Write a recursive function that counts how many different ways you can make change for an amount, given a list of coin denominations. For example, there are 3 ways to give change for 4 if you have coins with denomination 1 and 2: 1+1+1+1, 1+1+2, 2+2.

In this assignment, you will repeat the same task, but this time, your implementation will be parallel. Start with the sequential version of this problem once more -- the countChange function takes the amount of money and the list of different coin denominations. It returns the total number of different ways you can give change:

def countChange(money: Int, coins: List[Int]): Int

Note that the solution to this problem is recursive. In every recursive call, we either decide to continue subtracting the next coin in the coins list from the money amount, or we decide to drop the coin from the list of coins. For example, if we have 4 CHF, and coin denominations of 1 and 2, the call graph, in which every node depicts one invocation of the countChange method, is as follows:

                                 4,[1, 2]
                   3,[1, 2]          +            4,[2]
           2,[1, 2]    +     3,[2]          2,[2]   +   4,[]
      1,[1, 2] + 2,[2]   1,[2] + 3,[]    0,[2] + 2,[]    0
0,[1, 2] + 1,[2]   1       0      0       1       0
    1        0

We can take advantage of this recursive structure by evaluating different subtrees in parallel. This is the next part of the assignment -- implement the method parCountChange that counts the amount of change in parallel:

def parCountChange(money: Int, coins: List[Int], threshold: Threshold): Int

As we learned in the lectures, the parCountChange should not spawn parallel computations after reaching the leaf in the call graph -- the synchronization costs of doing this are way too high. Instead, we need to agglomerate parts of the computation. We do this by calling the sequential countChange method when we decide that the amount of work is lower than a certain value, called the threshold. To separate the concern of deciding on the threshold value from the implementation of our parallel algorithm, we implement the threshold functionality in a separate function, described by the Threshold type alias:

type Threshold = (Int, List[Int]) => Boolean

When a threshold function returns true for a given amount of money and the given list of coins, the sequential countChange implementation must be called.

Implement parCountChange!

Now that we have the parCountChange method, we ask ourselves what is the right implementation of the threshold function? Recall the examples from the lectures, such as summing the array values and computing the norm, where this was easy -- we exactly knew the amount of work required to traverse a subrange of the array, so threshold could return true when the length of the subrange was smaller than a certain value.

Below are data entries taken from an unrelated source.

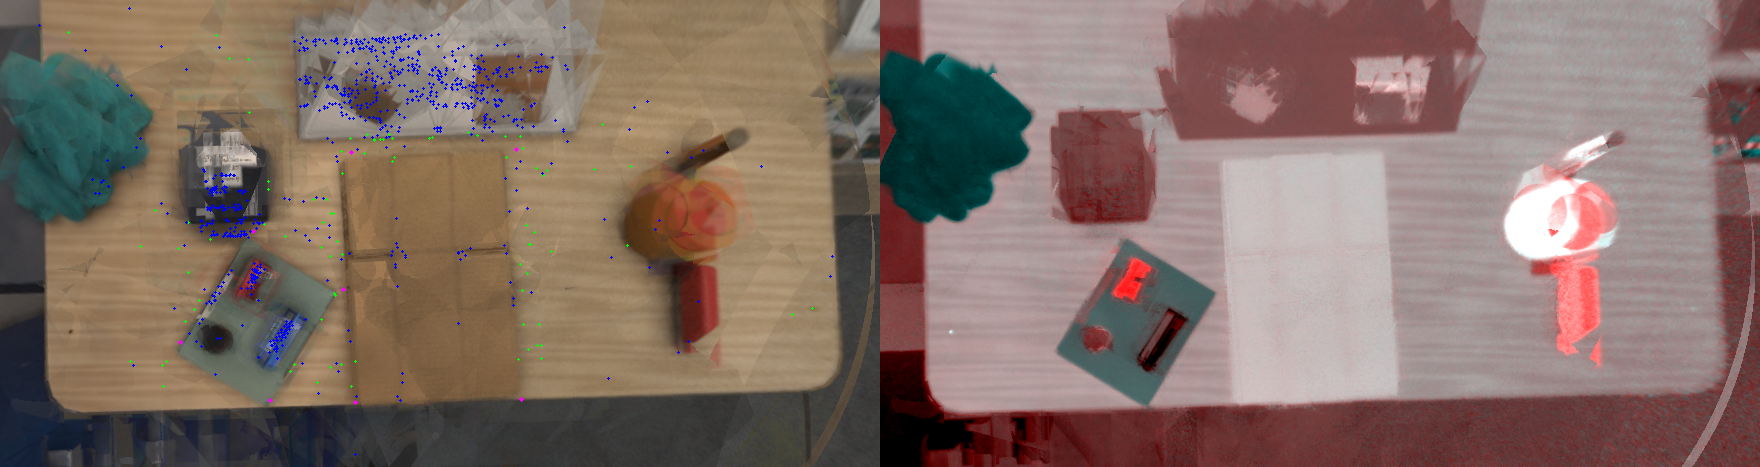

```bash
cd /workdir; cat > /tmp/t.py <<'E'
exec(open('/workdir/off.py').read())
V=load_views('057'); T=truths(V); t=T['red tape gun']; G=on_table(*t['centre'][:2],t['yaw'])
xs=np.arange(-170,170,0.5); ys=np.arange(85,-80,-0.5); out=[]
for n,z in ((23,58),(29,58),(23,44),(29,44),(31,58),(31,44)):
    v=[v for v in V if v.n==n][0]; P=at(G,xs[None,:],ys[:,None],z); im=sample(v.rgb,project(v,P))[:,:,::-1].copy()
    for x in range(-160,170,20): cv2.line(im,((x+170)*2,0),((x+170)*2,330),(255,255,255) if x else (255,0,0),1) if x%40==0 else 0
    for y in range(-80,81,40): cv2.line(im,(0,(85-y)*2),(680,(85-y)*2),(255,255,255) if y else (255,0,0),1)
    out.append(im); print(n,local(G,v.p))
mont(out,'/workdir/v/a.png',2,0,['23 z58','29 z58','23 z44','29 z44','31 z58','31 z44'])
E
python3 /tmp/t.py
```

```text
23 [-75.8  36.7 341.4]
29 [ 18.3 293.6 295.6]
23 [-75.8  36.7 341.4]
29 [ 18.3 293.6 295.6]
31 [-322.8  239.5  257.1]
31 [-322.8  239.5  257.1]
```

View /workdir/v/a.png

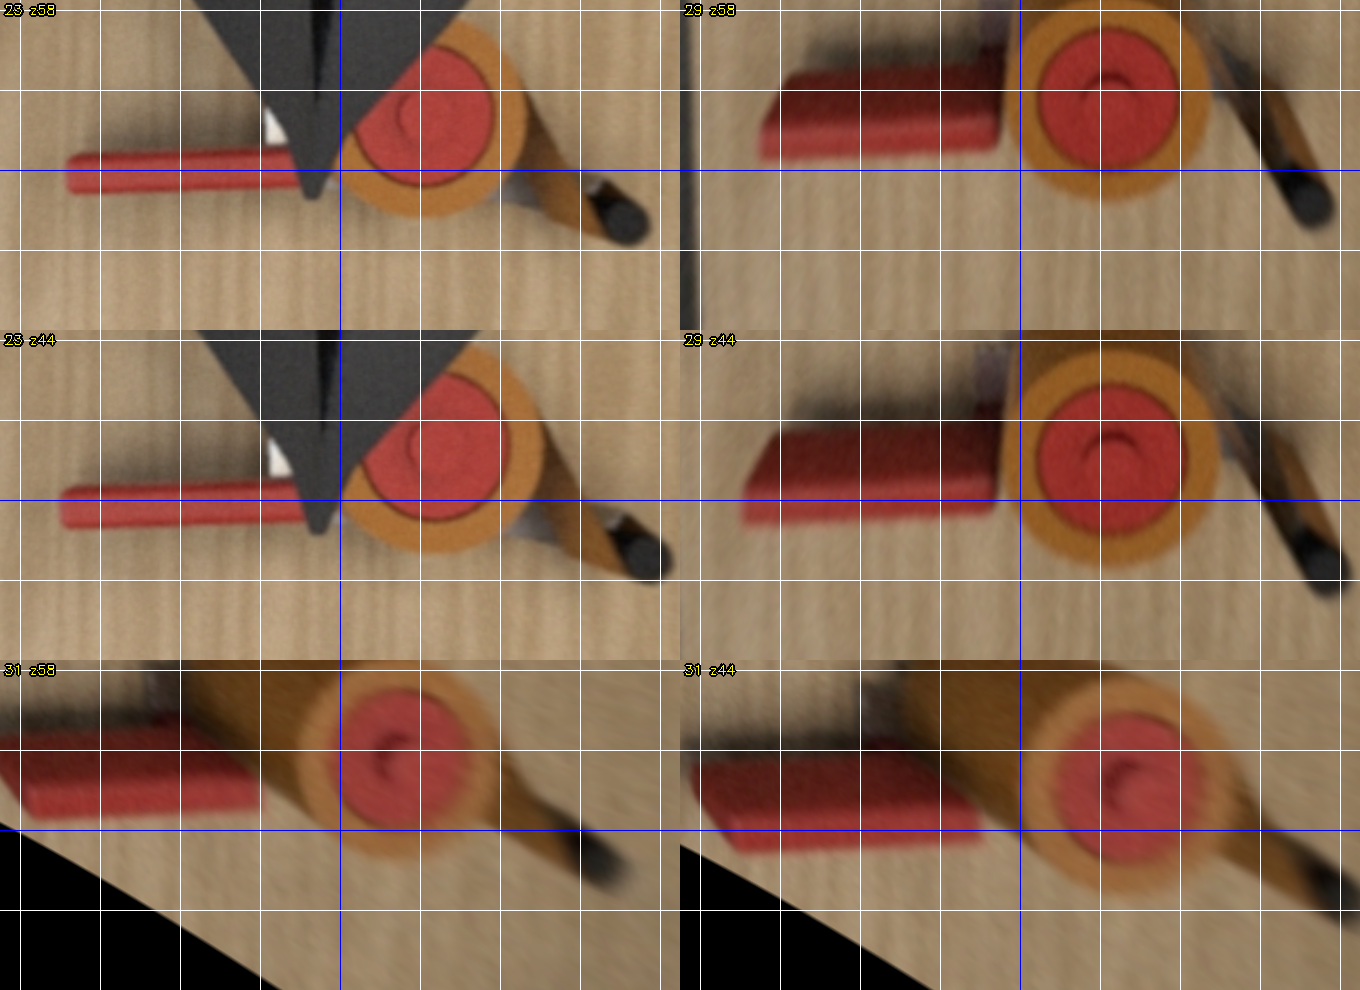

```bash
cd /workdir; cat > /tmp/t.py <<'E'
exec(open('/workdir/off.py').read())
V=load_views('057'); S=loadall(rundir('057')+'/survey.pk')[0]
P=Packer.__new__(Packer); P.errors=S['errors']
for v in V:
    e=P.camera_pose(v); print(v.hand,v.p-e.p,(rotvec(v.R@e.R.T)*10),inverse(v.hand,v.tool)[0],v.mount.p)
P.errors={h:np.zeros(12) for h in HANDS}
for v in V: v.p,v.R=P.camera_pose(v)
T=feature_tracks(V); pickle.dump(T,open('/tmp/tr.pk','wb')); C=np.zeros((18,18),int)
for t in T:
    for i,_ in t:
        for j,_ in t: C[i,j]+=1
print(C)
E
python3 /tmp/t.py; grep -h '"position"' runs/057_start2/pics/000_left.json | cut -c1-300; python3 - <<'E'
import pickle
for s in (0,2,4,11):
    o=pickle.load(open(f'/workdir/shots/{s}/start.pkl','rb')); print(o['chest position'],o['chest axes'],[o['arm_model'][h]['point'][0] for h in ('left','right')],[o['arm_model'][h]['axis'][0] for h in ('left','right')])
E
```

Sadly, the total amount of work for a given parCountChange invocation is hard to evaluate from the remaining amount of money and a list of coins. In fact, the amount of work directly corresponds to the count that parCountChange returns, which is the value that we are trying to compute. Counting change is a canonical example of a task-parallel problem in which the partitioning the workload across processors is solution-driven -- to know how to optimally partition the work, we would first need to solve the problem itself.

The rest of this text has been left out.